BACKGROUND: The real-world survival outcomes and prognostic factors among patients receiving first-line targeted therapy for advanced renal cell carcinoma (aRCC) are not well known. PATIENTS AND METHODS: Adult patients diagnosed with RCC and treated with first-line targeted therapy were identified from the Surveillance, Epidemiology, and End Results-Medicare database (January 1, 1993 to December 31, 2012). The patients were grouped into early (2006-2009) or late (2010-2012) targeted therapy era cohorts by the year of the first-line targeted therapy initiation. Overall survival (OS) was measured from first-line targeted therapy initiation and compared between the 2 cohorts using Kaplan-Meier analyses. The prognostic factors for OS were assessed using a multivariable-adjusted Cox model. RESULTS: A total of 604 and 641 aRCC patients (mean age, 68 years; ∼60% male in both cohorts) initiated first-line targeted therapy during the early and late targeted therapy eras, respectively. OS was significantly longer in the late than in the early targeted therapy era.

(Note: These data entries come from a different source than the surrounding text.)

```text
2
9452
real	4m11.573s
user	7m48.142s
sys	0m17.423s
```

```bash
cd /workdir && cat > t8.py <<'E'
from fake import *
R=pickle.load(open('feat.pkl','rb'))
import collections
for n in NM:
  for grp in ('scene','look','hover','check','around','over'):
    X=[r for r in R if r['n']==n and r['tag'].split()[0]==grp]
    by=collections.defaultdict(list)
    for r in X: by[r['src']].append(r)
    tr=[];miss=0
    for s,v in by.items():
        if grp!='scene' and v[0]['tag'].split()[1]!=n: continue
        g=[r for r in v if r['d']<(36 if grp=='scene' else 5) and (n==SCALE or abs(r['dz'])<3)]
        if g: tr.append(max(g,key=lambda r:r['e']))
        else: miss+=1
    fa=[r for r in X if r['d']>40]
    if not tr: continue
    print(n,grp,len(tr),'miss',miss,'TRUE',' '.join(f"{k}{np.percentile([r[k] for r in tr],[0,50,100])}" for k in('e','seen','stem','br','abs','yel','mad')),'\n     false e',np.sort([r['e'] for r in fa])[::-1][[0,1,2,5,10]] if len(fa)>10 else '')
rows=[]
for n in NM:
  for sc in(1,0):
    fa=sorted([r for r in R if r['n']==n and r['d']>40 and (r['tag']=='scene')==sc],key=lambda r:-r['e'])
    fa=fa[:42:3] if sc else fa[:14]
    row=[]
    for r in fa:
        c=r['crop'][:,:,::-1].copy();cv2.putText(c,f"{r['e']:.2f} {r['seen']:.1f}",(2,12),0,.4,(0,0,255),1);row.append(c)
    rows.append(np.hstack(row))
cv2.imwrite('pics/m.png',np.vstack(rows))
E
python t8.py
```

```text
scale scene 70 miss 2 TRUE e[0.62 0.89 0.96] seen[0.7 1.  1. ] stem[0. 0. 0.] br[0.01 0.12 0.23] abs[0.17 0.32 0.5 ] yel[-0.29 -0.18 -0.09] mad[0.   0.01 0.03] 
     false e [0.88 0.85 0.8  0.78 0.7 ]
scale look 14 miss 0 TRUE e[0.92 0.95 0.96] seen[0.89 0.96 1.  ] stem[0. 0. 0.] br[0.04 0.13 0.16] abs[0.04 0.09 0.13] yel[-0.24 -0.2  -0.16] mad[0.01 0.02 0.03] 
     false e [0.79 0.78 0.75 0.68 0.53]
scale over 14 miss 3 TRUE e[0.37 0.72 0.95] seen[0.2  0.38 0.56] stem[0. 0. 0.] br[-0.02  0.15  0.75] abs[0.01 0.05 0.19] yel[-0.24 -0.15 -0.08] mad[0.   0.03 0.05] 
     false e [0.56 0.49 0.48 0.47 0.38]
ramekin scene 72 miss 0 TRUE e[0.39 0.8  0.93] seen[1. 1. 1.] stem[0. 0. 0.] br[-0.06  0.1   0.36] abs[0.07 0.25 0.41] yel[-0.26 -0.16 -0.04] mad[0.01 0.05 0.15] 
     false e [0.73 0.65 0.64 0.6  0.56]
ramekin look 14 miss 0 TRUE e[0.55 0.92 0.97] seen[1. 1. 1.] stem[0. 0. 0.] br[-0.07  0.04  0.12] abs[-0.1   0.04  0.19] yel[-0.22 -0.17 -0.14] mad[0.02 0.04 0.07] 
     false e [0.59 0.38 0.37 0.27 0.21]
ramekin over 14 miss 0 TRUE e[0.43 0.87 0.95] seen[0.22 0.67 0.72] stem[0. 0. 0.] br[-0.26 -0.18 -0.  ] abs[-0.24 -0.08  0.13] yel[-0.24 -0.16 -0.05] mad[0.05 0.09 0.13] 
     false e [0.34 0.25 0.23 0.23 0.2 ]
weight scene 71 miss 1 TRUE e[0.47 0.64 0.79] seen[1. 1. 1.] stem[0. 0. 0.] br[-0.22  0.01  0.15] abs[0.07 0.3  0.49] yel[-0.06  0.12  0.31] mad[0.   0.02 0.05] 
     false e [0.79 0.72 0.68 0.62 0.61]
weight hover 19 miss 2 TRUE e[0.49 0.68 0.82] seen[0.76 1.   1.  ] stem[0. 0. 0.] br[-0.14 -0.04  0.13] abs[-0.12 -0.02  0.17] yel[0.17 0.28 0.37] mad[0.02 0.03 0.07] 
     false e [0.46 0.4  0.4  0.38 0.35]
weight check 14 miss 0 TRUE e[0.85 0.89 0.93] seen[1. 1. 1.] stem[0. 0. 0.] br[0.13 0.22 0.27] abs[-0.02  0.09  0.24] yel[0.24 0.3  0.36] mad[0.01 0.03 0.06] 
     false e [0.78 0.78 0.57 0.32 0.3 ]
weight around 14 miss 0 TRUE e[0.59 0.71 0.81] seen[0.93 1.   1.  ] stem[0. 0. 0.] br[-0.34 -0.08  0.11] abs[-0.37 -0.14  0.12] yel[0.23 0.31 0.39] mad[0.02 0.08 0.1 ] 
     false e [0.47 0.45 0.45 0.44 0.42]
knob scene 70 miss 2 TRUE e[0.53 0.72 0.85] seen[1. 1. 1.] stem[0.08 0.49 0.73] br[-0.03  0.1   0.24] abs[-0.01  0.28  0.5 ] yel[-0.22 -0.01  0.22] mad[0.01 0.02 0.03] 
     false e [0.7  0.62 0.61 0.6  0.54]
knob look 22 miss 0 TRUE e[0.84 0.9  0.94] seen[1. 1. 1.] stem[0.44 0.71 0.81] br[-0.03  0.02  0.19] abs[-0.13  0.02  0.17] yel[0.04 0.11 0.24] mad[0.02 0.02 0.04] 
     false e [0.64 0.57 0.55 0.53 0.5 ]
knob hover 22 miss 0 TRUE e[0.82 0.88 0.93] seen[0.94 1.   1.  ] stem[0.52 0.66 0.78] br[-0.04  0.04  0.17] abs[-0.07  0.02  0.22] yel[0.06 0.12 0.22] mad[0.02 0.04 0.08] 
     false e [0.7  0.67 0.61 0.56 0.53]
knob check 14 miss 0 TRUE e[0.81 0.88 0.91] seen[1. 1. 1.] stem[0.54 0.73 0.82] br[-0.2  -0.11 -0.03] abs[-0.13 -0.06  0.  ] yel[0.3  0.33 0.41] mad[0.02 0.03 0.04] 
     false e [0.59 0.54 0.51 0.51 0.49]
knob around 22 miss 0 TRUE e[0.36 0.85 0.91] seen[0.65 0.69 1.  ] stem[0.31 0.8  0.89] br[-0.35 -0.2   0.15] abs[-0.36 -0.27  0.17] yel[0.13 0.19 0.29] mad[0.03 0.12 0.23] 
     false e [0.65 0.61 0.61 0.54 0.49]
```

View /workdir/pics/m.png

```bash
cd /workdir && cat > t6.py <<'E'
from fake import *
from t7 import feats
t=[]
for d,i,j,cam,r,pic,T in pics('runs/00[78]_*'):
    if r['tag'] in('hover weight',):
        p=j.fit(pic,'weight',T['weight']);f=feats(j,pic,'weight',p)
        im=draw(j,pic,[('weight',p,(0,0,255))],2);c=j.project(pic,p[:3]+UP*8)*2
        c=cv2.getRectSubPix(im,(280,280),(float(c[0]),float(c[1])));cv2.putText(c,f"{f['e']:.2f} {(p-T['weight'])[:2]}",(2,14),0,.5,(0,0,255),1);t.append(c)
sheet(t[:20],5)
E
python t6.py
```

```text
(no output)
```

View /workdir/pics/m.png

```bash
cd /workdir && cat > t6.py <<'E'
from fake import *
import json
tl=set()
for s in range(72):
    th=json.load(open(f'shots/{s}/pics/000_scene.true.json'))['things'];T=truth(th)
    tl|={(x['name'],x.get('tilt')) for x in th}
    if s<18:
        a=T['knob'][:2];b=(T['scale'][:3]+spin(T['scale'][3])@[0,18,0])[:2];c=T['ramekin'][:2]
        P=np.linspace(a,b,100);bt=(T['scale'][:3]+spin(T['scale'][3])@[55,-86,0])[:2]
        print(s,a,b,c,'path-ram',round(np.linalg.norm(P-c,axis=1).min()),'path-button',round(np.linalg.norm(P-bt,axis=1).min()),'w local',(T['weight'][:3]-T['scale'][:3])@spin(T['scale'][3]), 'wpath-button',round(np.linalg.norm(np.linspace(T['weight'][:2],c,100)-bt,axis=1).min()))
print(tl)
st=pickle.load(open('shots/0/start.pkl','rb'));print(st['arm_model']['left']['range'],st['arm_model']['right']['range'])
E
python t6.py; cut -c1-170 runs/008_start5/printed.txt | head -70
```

Higher tumor grades (hazard ratio [HR], 1.61; 95% confidence interval [CI], 1.31-2.00) and lung (HR, 1.27; 95% CI, 1.06-1.53), bone (HR, 1.37; 95% CI, 1.13-1.66), and liver (HR, 1.42; 95% CI, 1.10-1.84) metastases were associated with significantly shorter OS. Previous nephrectomy (HR, 0.55; 95% CI, 0.42-0.72) and pazopanib as first-line targeted therapy relative to sorafenib (HR, 0.56; 95% CI, 0.37-0.85) or sunitinib (HR, 0.65; 95% CI, 0.44-0.95) were associated with significantly longer OS. CONCLUSION: The results of these real-world analyses suggest progress in aRCC management and identified positive (nephrectomy, pazopanib vs. sunitinib or sorafenib) and negative (higher tumor grade and lung, bone, or liver metastasis) prognostic factors among patients receiving first-line targeted therapy.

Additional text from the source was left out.